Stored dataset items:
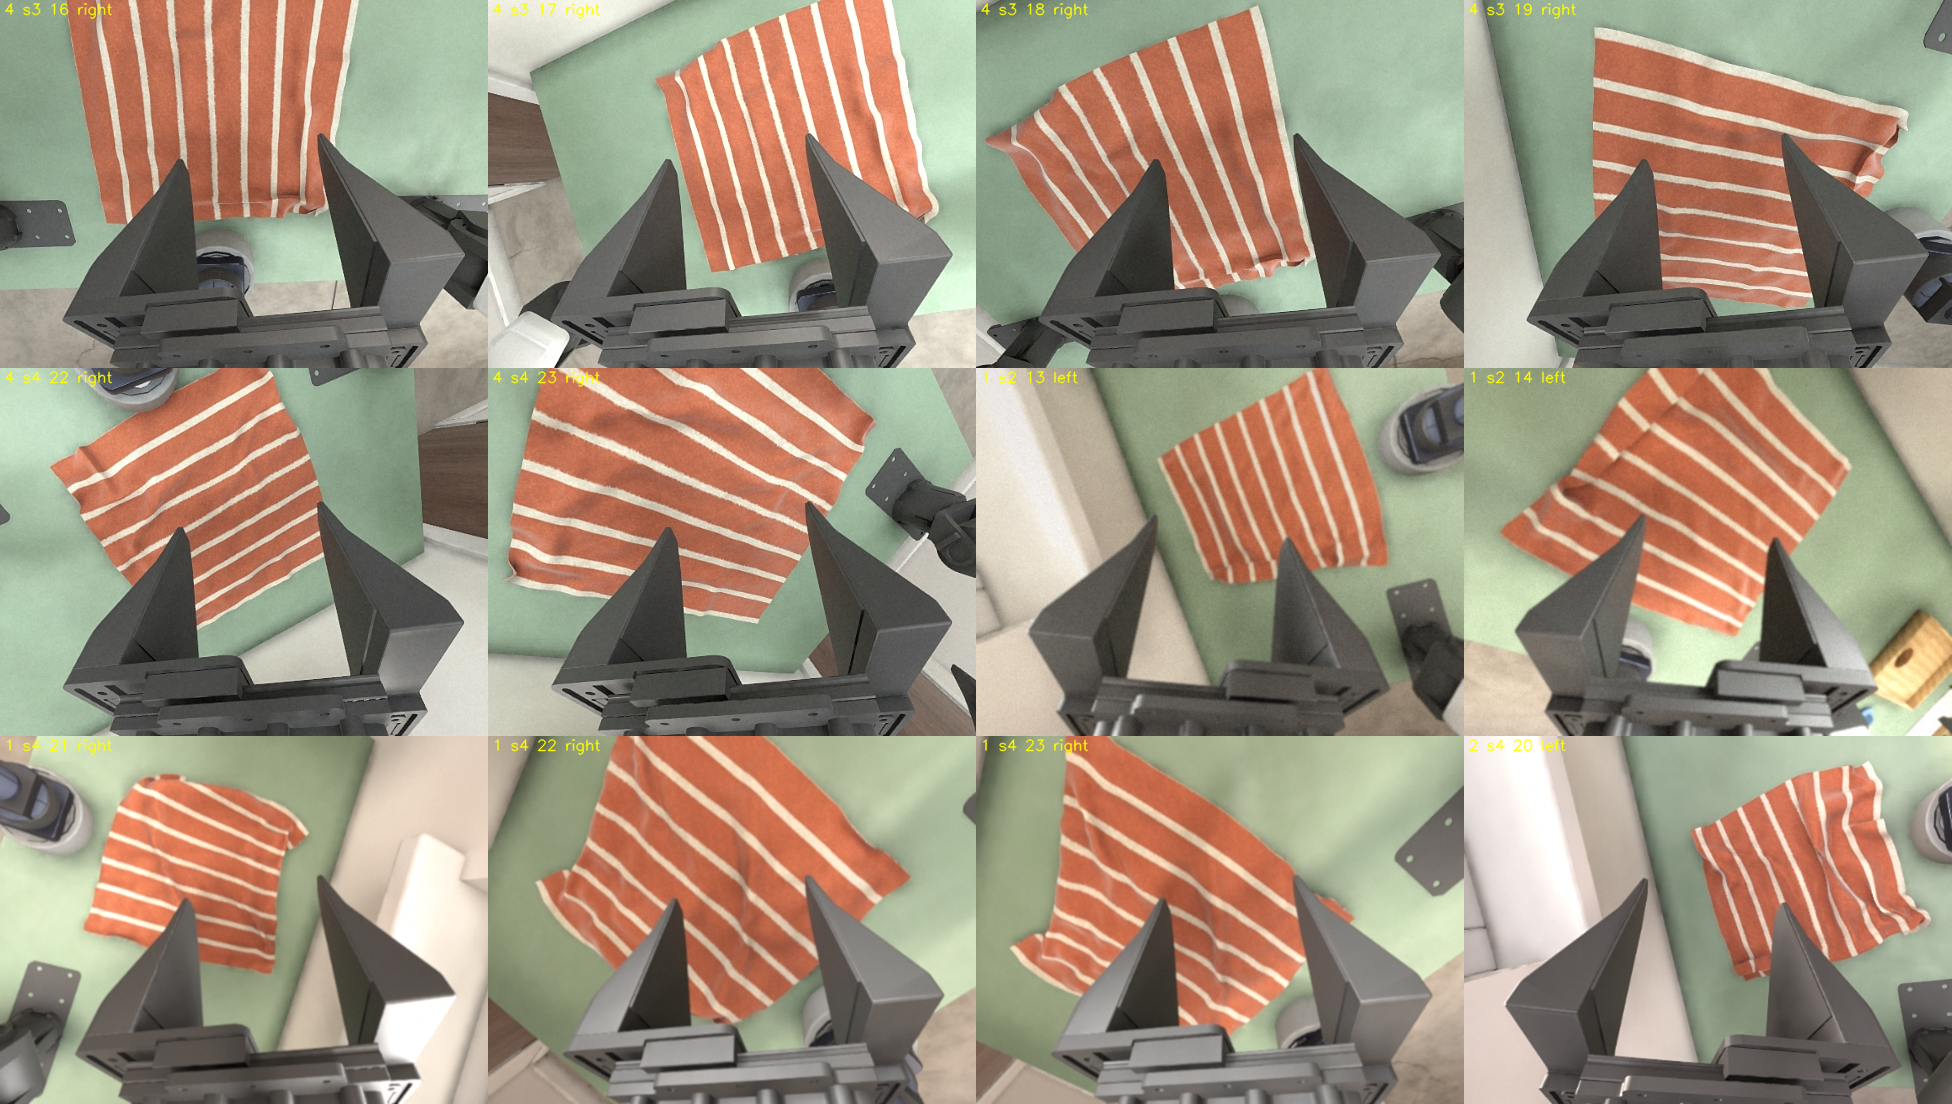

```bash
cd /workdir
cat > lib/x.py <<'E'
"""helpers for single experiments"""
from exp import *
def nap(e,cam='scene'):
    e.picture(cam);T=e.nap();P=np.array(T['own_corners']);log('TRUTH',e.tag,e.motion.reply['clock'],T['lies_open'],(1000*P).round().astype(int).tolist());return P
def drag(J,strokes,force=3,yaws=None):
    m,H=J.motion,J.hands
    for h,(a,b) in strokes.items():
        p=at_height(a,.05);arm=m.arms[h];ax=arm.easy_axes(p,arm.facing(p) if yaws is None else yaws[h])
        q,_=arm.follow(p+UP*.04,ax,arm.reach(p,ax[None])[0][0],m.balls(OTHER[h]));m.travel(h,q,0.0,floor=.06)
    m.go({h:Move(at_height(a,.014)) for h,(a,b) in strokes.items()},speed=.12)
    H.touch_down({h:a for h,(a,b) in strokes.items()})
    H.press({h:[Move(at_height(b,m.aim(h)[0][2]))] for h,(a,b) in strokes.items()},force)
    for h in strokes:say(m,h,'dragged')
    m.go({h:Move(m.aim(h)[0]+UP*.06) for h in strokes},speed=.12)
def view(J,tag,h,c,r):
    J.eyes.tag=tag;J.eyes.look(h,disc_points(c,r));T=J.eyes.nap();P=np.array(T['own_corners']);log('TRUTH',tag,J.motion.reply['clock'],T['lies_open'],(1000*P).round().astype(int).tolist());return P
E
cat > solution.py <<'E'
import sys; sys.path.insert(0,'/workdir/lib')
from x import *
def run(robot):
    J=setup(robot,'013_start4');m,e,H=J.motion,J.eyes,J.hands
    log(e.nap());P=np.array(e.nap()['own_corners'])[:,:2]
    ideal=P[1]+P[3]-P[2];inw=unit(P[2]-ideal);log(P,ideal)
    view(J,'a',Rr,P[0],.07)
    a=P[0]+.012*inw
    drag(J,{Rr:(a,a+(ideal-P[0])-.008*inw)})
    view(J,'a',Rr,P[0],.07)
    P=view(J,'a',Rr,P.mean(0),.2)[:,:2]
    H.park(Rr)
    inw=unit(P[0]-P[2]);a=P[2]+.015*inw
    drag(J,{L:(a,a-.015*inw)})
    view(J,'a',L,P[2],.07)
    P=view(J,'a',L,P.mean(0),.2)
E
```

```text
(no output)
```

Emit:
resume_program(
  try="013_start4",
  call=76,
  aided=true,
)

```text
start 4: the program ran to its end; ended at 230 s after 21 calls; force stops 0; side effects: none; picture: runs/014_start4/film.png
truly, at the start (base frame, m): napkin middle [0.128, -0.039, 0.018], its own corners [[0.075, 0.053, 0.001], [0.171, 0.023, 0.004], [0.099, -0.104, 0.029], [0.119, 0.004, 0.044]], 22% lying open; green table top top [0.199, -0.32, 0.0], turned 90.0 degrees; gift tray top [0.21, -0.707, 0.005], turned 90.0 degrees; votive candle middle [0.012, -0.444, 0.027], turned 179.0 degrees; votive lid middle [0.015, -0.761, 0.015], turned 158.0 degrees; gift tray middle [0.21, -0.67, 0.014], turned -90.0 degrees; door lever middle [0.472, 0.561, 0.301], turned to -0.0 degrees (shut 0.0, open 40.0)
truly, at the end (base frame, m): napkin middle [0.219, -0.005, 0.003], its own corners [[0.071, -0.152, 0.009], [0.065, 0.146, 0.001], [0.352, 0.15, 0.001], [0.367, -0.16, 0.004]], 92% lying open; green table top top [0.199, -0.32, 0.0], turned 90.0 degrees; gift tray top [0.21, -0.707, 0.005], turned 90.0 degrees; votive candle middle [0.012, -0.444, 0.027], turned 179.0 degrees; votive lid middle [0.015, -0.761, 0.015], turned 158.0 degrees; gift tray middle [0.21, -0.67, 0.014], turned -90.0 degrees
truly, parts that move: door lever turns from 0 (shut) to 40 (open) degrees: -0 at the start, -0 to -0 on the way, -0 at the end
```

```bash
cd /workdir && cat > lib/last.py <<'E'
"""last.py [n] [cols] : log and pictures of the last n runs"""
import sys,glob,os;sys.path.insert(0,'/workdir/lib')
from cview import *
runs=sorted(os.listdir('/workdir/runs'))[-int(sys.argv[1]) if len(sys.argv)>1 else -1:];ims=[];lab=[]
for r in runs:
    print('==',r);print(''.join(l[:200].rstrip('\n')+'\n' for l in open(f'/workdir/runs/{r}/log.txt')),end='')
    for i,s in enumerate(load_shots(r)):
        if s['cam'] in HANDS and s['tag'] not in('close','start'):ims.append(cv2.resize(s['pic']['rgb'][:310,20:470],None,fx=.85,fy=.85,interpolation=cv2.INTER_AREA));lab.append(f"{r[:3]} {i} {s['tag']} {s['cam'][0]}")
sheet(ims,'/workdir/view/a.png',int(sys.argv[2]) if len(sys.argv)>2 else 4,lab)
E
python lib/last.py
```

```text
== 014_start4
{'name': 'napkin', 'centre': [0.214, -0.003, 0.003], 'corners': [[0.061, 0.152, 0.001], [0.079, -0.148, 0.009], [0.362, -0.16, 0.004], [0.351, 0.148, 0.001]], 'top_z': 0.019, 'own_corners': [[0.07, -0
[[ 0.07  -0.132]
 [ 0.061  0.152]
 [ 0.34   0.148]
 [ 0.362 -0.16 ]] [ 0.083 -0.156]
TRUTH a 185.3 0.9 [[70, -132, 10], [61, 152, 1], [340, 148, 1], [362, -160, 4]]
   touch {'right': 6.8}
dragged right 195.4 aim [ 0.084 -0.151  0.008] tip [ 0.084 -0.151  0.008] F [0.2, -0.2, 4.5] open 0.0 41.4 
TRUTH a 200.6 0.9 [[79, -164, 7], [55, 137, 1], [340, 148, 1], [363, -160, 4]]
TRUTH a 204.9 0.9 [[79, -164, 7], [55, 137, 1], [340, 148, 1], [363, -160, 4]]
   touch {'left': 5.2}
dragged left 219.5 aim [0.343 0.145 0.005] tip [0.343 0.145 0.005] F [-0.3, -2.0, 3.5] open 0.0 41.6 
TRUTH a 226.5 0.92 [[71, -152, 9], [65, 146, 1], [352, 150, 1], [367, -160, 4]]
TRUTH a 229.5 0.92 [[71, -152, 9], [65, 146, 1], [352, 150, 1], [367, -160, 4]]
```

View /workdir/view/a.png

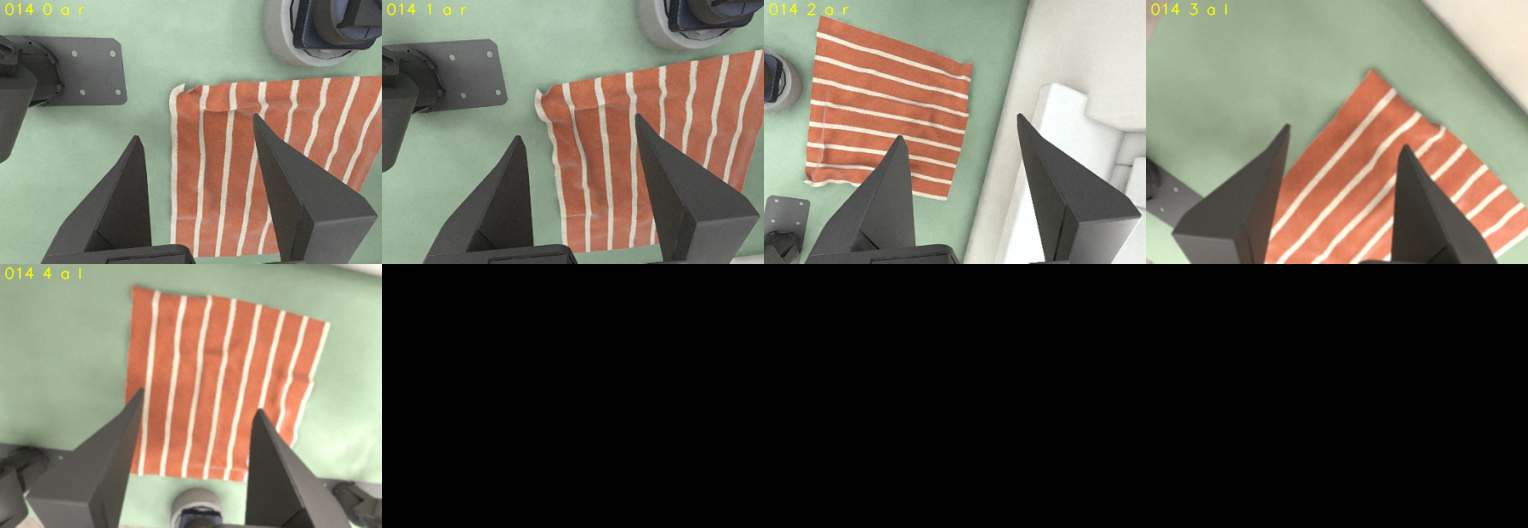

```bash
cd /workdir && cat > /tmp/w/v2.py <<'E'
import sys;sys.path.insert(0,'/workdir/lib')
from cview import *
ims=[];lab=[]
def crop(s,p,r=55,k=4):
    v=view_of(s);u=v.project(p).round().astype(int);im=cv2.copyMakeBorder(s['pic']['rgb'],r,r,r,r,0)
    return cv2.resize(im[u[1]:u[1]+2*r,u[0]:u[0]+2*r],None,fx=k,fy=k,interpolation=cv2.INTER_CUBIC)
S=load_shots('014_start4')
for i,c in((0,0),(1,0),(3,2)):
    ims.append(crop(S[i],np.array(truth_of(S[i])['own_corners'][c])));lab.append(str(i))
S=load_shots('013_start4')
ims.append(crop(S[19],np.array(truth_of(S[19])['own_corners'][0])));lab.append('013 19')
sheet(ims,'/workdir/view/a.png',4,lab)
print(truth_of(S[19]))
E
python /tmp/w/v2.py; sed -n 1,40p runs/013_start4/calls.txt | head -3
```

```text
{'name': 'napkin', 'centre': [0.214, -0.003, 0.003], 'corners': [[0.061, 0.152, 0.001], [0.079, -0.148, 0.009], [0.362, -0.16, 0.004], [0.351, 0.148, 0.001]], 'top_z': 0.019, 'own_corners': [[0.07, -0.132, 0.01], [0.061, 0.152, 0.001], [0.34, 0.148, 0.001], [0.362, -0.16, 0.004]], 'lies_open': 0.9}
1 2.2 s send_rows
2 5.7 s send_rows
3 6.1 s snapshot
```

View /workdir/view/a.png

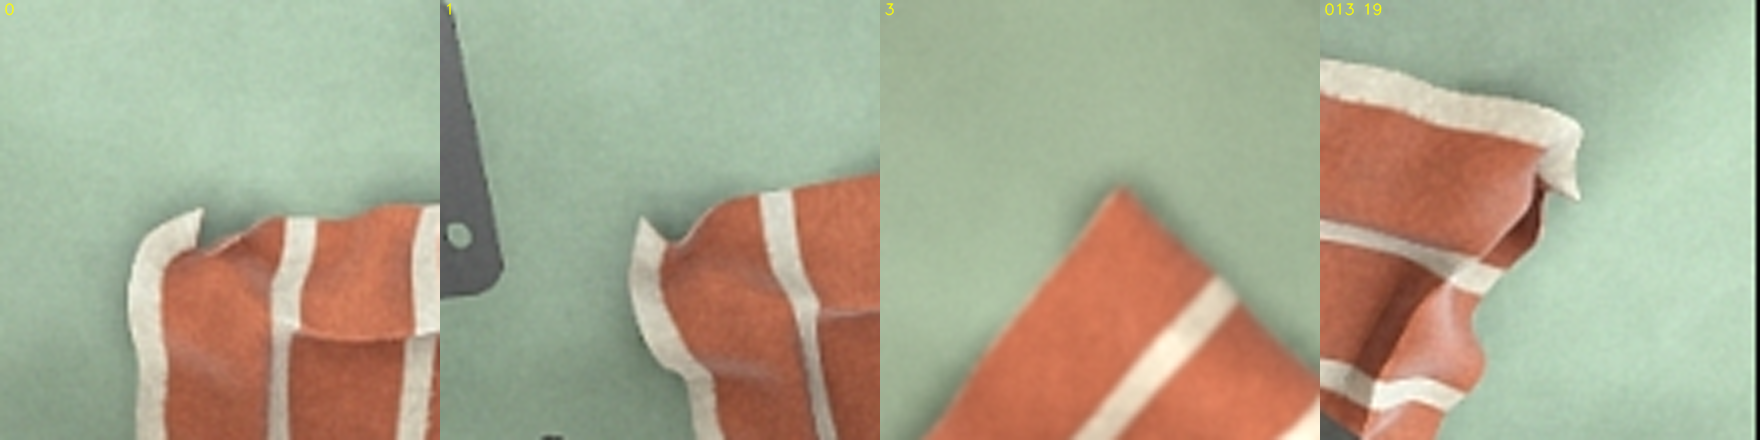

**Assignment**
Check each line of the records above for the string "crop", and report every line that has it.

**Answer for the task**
def crop(s,p,r=55,k=4):
    ims.append(crop(S[i],np.array(truth_of(S[i])['own_corners'][c])));lab.append(str(i))
ims.append(crop(S[19],np.array(truth_of(S[19])['own_corners'][0])));lab.append('013 19')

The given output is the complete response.